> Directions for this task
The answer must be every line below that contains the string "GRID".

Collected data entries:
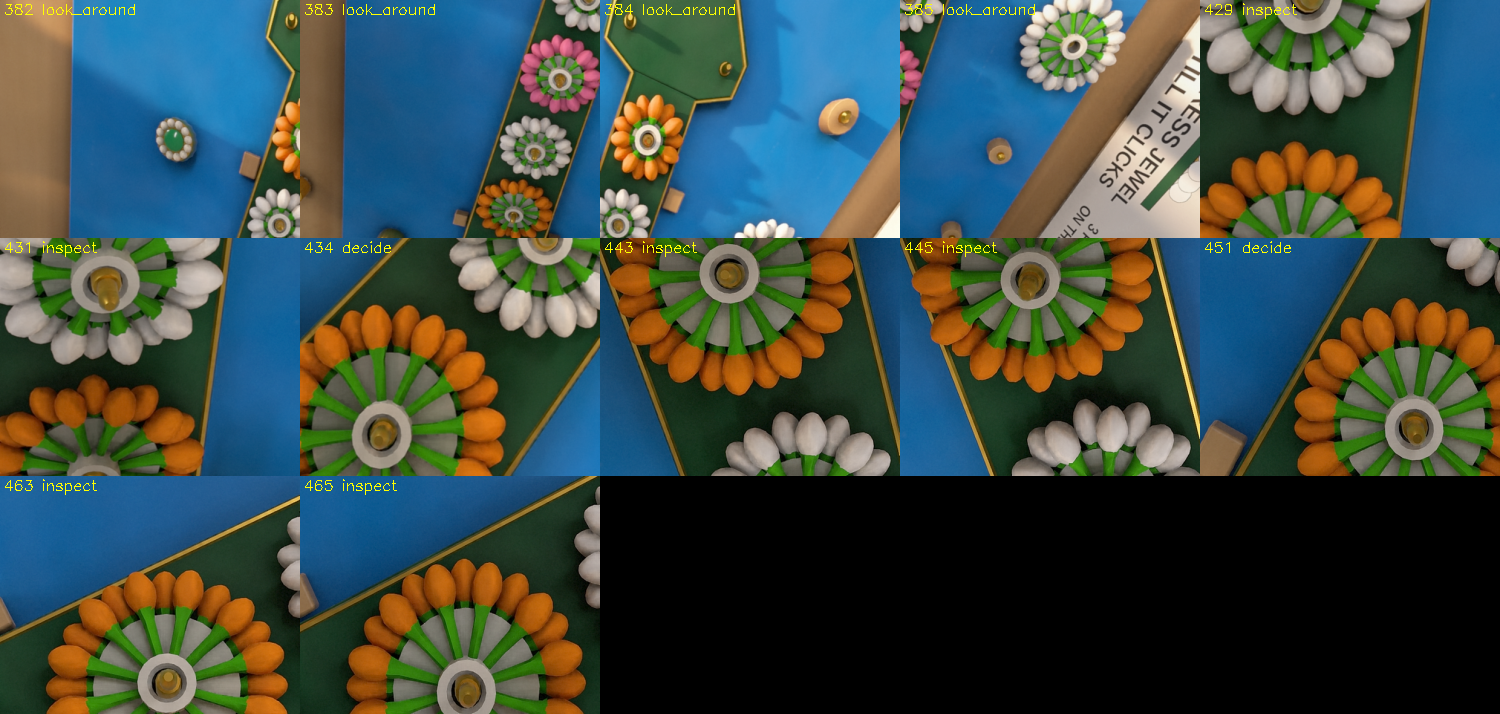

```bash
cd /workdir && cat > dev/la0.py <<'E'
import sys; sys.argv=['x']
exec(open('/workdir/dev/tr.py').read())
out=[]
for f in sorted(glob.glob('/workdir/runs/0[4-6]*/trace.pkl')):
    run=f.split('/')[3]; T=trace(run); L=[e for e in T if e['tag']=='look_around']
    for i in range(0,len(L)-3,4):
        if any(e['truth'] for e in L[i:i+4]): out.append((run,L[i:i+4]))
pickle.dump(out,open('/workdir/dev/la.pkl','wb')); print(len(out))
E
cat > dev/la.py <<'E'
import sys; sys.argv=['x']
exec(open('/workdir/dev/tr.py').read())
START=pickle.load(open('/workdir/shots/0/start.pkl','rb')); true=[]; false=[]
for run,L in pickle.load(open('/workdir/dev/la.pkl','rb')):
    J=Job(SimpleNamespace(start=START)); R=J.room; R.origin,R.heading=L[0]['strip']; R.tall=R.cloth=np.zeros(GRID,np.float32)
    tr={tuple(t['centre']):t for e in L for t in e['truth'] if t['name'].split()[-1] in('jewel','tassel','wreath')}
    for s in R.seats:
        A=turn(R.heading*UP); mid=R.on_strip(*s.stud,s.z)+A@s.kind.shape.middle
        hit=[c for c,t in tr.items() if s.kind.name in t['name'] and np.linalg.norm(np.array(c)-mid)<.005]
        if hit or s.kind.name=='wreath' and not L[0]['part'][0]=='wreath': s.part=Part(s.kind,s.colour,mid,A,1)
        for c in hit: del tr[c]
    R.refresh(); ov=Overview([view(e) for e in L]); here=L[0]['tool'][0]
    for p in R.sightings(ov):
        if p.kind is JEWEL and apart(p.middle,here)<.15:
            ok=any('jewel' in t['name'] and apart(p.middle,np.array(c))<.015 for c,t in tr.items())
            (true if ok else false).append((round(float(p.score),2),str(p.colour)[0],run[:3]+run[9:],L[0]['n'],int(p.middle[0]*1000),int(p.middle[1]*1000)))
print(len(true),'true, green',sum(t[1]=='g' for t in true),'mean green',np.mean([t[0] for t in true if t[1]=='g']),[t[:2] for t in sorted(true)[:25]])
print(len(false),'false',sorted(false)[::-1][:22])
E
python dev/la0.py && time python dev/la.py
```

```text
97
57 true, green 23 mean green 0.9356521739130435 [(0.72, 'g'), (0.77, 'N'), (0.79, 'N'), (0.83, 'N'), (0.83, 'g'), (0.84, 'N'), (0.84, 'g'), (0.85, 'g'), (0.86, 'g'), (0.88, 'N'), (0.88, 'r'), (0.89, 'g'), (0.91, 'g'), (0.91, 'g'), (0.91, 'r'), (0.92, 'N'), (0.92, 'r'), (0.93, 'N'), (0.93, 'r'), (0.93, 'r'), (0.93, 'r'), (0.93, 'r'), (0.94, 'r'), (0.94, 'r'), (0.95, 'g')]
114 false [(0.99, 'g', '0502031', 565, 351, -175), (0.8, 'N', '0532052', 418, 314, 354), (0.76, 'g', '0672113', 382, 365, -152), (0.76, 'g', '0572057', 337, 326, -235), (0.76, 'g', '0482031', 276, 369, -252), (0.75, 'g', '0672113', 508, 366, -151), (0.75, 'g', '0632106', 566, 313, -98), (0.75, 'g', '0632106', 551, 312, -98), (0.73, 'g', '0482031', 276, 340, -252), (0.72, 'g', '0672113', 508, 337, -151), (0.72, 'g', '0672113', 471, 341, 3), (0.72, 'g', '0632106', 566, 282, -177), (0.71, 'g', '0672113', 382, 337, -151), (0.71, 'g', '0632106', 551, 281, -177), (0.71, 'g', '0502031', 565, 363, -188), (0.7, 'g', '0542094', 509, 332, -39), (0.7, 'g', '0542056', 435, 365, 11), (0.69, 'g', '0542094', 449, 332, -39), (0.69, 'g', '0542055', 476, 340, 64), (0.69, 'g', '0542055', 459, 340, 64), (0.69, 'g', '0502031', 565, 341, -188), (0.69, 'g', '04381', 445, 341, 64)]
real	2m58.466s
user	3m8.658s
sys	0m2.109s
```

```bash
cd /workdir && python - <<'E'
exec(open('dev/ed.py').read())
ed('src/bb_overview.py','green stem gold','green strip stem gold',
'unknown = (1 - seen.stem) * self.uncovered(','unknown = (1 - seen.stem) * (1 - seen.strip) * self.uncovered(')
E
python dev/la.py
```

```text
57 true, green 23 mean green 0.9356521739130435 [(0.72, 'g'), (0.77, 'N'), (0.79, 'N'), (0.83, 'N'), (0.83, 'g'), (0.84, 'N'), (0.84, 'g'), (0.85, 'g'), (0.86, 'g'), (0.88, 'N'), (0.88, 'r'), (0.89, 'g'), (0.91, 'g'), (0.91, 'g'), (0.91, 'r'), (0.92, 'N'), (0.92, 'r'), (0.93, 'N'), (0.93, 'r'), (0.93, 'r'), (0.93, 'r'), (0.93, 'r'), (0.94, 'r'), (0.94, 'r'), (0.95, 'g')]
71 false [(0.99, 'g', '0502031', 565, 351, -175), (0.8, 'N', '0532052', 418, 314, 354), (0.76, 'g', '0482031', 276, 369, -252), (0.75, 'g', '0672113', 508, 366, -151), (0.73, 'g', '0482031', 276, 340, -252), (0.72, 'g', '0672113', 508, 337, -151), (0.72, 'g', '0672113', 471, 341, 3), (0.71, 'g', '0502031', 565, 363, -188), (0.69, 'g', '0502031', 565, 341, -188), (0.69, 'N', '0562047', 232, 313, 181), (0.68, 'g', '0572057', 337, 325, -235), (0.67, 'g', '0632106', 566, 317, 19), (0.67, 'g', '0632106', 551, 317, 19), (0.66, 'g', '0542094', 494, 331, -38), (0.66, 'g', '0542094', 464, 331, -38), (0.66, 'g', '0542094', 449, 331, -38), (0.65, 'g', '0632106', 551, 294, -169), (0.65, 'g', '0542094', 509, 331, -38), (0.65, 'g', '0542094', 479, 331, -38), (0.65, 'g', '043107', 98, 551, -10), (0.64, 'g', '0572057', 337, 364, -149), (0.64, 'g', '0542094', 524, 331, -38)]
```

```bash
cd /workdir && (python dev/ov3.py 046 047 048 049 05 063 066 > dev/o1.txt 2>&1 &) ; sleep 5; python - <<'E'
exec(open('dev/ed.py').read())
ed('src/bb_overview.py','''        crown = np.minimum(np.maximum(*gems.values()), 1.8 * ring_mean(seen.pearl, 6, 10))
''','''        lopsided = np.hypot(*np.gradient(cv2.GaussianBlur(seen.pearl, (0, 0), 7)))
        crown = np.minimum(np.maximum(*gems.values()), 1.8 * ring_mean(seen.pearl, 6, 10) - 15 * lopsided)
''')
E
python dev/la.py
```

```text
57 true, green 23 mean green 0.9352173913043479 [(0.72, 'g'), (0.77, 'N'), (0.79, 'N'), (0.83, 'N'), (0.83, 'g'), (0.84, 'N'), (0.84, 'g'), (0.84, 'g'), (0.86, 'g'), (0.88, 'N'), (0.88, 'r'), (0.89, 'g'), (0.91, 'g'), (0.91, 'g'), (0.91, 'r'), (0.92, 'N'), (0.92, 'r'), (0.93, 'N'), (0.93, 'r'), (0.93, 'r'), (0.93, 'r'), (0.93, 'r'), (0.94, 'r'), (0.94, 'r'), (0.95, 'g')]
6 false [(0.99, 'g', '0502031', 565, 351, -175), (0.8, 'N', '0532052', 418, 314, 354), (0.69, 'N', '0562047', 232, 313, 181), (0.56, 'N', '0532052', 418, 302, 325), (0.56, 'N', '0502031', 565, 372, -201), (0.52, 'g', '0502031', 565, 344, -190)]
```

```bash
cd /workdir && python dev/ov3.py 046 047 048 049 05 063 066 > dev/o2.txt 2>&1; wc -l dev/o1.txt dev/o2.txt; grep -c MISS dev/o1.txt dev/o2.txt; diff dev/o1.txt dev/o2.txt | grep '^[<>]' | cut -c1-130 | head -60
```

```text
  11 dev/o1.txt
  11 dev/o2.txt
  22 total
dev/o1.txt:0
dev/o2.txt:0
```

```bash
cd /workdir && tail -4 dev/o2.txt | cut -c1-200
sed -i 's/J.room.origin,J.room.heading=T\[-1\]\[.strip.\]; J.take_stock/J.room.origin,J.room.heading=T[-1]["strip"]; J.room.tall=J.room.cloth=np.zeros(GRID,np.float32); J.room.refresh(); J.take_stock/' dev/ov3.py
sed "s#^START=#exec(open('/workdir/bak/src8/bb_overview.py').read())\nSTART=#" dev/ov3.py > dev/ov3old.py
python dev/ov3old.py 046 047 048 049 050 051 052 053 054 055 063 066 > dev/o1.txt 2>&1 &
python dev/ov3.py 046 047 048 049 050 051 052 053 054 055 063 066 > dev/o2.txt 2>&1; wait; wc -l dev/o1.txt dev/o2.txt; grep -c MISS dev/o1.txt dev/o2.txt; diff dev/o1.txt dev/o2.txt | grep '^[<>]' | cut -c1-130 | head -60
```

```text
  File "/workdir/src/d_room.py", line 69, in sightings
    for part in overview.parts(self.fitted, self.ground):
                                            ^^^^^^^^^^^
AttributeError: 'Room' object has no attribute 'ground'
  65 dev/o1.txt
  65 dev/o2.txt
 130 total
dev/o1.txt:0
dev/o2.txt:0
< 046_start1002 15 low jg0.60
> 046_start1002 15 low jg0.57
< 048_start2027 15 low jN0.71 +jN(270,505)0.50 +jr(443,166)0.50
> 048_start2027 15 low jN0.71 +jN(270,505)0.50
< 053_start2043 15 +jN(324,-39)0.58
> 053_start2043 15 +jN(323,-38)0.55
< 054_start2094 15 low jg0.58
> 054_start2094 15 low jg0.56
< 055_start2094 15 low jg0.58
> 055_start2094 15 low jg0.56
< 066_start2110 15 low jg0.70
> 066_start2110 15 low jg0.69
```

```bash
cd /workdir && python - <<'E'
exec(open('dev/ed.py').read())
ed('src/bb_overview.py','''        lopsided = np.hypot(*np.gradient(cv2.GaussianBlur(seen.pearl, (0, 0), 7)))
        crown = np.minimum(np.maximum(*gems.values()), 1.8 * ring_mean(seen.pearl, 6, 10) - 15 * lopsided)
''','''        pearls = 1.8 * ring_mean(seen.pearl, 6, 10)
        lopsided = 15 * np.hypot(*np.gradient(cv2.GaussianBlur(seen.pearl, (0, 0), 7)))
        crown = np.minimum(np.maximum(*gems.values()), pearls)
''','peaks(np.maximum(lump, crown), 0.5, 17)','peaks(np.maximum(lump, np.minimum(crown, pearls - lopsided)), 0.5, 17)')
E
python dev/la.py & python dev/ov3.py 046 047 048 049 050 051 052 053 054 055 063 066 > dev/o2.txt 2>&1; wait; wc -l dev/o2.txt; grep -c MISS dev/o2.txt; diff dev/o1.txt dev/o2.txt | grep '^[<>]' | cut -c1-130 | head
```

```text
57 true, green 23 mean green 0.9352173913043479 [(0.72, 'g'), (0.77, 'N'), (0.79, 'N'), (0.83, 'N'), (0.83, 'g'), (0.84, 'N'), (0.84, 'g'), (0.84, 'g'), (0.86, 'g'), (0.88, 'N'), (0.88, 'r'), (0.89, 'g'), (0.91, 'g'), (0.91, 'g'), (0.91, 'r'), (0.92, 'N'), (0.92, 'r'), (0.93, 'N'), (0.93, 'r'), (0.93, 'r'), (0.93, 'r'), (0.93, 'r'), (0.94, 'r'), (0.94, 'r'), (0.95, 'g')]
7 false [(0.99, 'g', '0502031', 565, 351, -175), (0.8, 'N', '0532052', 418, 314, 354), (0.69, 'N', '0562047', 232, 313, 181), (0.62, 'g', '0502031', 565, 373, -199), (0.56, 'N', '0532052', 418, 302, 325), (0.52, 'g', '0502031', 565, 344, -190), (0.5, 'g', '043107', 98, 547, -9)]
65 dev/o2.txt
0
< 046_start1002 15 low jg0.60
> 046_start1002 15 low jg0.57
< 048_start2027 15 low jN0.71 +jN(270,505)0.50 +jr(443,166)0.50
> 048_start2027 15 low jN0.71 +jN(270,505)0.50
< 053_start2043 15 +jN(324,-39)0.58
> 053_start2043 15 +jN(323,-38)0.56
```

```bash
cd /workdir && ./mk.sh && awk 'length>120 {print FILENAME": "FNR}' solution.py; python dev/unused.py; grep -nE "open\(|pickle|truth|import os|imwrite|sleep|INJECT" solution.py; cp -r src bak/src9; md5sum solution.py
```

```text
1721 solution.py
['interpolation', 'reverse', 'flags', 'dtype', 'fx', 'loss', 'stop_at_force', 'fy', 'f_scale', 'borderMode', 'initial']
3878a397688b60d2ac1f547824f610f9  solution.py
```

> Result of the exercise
    J=Job(SimpleNamespace(start=START)); R=J.room; R.origin,R.heading=L[0]['strip']; R.tall=R.cloth=np.zeros(GRID,np.float32)
sed -i 's/J.room.origin,J.room.heading=T\[-1\]\[.strip.\]; J.take_stock/J.room.origin,J.room.heading=T[-1]["strip"]; J.room.tall=J.room.cloth=np.zeros(GRID,np.float32); J.room.refresh(); J.take_stock/' dev/ov3.py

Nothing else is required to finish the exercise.